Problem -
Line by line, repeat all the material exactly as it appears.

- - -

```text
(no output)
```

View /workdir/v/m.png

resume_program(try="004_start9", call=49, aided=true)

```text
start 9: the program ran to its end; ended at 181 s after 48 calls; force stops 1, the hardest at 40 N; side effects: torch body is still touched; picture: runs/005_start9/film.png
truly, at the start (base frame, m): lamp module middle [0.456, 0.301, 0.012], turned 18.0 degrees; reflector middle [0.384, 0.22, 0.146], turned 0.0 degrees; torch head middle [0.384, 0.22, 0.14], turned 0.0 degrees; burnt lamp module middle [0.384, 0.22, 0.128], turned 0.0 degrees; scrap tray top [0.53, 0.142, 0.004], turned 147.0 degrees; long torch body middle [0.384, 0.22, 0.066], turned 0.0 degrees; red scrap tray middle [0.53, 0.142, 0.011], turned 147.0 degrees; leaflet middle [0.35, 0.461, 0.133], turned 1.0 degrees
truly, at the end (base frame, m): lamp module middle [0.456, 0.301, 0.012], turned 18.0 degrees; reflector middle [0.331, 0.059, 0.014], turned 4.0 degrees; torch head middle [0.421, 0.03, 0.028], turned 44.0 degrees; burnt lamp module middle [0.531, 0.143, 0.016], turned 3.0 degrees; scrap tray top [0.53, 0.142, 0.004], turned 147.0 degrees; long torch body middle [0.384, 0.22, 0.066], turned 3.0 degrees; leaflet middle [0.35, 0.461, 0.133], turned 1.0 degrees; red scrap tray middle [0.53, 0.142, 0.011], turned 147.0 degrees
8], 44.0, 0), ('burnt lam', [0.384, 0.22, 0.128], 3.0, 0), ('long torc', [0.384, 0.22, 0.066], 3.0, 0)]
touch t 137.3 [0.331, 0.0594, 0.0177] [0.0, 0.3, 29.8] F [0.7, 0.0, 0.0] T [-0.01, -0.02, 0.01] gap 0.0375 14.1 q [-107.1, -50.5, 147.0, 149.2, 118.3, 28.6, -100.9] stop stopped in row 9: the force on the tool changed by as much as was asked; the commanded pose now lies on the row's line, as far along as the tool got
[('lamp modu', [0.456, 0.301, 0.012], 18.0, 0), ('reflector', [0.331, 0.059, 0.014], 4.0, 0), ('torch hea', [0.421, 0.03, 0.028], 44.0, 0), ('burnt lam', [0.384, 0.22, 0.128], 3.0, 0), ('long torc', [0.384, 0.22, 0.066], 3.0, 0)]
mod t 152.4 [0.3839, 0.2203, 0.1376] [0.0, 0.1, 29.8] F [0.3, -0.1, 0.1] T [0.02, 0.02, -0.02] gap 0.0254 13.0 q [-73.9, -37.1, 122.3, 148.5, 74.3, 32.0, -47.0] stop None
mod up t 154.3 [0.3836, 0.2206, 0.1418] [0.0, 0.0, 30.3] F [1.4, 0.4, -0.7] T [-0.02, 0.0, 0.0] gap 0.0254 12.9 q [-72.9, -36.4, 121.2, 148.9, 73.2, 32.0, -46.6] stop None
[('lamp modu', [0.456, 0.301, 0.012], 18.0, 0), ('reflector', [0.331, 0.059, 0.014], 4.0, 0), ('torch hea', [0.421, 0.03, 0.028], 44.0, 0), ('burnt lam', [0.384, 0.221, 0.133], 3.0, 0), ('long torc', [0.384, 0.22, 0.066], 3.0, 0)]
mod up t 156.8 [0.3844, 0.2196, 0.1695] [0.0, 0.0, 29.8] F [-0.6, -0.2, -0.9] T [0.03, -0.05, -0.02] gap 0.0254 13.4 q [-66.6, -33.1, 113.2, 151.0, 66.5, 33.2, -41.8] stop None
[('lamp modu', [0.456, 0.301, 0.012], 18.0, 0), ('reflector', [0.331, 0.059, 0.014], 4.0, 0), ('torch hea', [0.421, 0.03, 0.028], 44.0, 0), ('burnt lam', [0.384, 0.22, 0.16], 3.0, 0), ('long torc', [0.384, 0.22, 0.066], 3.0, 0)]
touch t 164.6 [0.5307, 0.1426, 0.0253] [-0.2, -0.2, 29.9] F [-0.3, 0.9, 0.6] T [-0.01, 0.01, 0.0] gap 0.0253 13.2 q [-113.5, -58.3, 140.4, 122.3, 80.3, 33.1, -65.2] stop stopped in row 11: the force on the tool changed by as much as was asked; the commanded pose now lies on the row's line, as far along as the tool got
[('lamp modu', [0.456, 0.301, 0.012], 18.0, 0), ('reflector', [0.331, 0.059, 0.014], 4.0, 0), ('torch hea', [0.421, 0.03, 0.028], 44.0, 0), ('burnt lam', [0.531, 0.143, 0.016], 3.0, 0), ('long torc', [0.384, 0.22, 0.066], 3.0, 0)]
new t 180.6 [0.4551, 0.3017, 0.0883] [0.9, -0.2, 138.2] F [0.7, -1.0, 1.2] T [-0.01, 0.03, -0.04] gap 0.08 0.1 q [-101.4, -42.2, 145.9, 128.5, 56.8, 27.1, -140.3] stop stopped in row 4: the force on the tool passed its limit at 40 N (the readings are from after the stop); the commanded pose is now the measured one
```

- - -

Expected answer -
```text
(no output)
```

View /workdir/v/m.png

resume_program(try="004_start9", call=49, aided=true)

```text
start 9: the program ran to its end; ended at 181 s after 48 calls; force stops 1, the hardest at 40 N; side effects: torch body is still touched; picture: runs/005_start9/film.png
truly, at the start (base frame, m): lamp module middle [0.456, 0.301, 0.012], turned 18.0 degrees; reflector middle [0.384, 0.22, 0.146], turned 0.0 degrees; torch head middle [0.384, 0.22, 0.14], turned 0.0 degrees; burnt lamp module middle [0.384, 0.22, 0.128], turned 0.0 degrees; scrap tray top [0.53, 0.142, 0.004], turned 147.0 degrees; long torch body middle [0.384, 0.22, 0.066], turned 0.0 degrees; red scrap tray middle [0.53, 0.142, 0.011], turned 147.0 degrees; leaflet middle [0.35, 0.461, 0.133], turned 1.0 degrees
truly, at the end (base frame, m): lamp module middle [0.456, 0.301, 0.012], turned 18.0 degrees; reflector middle [0.331, 0.059, 0.014], turned 4.0 degrees; torch head middle [0.421, 0.03, 0.028], turned 44.0 degrees; burnt lamp module middle [0.531, 0.143, 0.016], turned 3.0 degrees; scrap tray top [0.53, 0.142, 0.004], turned 147.0 degrees; long torch body middle [0.384, 0.22, 0.066], turned 3.0 degrees; leaflet middle [0.35, 0.461, 0.133], turned 1.0 degrees; red scrap tray middle [0.53, 0.142, 0.011], turned 147.0 degrees
8], 44.0, 0), ('burnt lam', [0.384, 0.22, 0.128], 3.0, 0), ('long torc', [0.384, 0.22, 0.066], 3.0, 0)]
touch t 137.3 [0.331, 0.0594, 0.0177] [0.0, 0.3, 29.8] F [0.7, 0.0, 0.0] T [-0.01, -0.02, 0.01] gap 0.0375 14.1 q [-107.1, -50.5, 147.0, 149.2, 118.3, 28.6, -100.9] stop stopped in row 9: the force on the tool changed by as much as was asked; the commanded pose now lies on the row's line, as far along as the tool got
[('lamp modu', [0.456, 0.301, 0.012], 18.0, 0), ('reflector', [0.331, 0.059, 0.014], 4.0, 0), ('torch hea', [0.421, 0.03, 0.028], 44.0, 0), ('burnt lam', [0.384, 0.22, 0.128], 3.0, 0), ('long torc', [0.384, 0.22, 0.066], 3.0, 0)]
mod t 152.4 [0.3839, 0.2203, 0.1376] [0.0, 0.1, 29.8] F [0.3, -0.1, 0.1] T [0.02, 0.02, -0.02] gap 0.0254 13.0 q [-73.9, -37.1, 122.3, 148.5, 74.3, 32.0, -47.0] stop None
mod up t 154.3 [0.3836, 0.2206, 0.1418] [0.0, 0.0, 30.3] F [1.4, 0.4, -0.7] T [-0.02, 0.0, 0.0] gap 0.0254 12.9 q [-72.9, -36.4, 121.2, 148.9, 73.2, 32.0, -46.6] stop None
[('lamp modu', [0.456, 0.301, 0.012], 18.0, 0), ('reflector', [0.331, 0.059, 0.014], 4.0, 0), ('torch hea', [0.421, 0.03, 0.028], 44.0, 0), ('burnt lam', [0.384, 0.221, 0.133], 3.0, 0), ('long torc', [0.384, 0.22, 0.066], 3.0, 0)]
mod up t 156.8 [0.3844, 0.2196, 0.1695] [0.0, 0.0, 29.8] F [-0.6, -0.2, -0.9] T [0.03, -0.05, -0.02] gap 0.0254 13.4 q [-66.6, -33.1, 113.2, 151.0, 66.5, 33.2, -41.8] stop None
[('lamp modu', [0.456, 0.301, 0.012], 18.0, 0), ('reflector', [0.331, 0.059, 0.014], 4.0, 0), ('torch hea', [0.421, 0.03, 0.028], 44.0, 0), ('burnt lam', [0.384, 0.22, 0.16], 3.0, 0), ('long torc', [0.384, 0.22, 0.066], 3.0, 0)]
touch t 164.6 [0.5307, 0.1426, 0.0253] [-0.2, -0.2, 29.9] F [-0.3, 0.9, 0.6] T [-0.01, 0.01, 0.0] gap 0.0253 13.2 q [-113.5, -58.3, 140.4, 122.3, 80.3, 33.1, -65.2] stop stopped in row 11: the force on the tool changed by as much as was asked; the commanded pose now lies on the row's line, as far along as the tool got
[('lamp modu', [0.456, 0.301, 0.012], 18.0, 0), ('reflector', [0.331, 0.059, 0.014], 4.0, 0), ('torch hea', [0.421, 0.03, 0.028], 44.0, 0), ('burnt lam', [0.531, 0.143, 0.016], 3.0, 0), ('long torc', [0.384, 0.22, 0.066], 3.0, 0)]
new t 180.6 [0.4551, 0.3017, 0.0883] [0.9, -0.2, 138.2] F [0.7, -1.0, 1.2] T [-0.01, 0.03, -0.04] gap 0.08 0.1 q [-101.4, -42.2, 145.9, 128.5, 56.8, 27.1, -140.3] stop stopped in row 4: the force on the tool passed its limit at 40 N (the readings are from after the stop); the commanded pose is now the measured one
```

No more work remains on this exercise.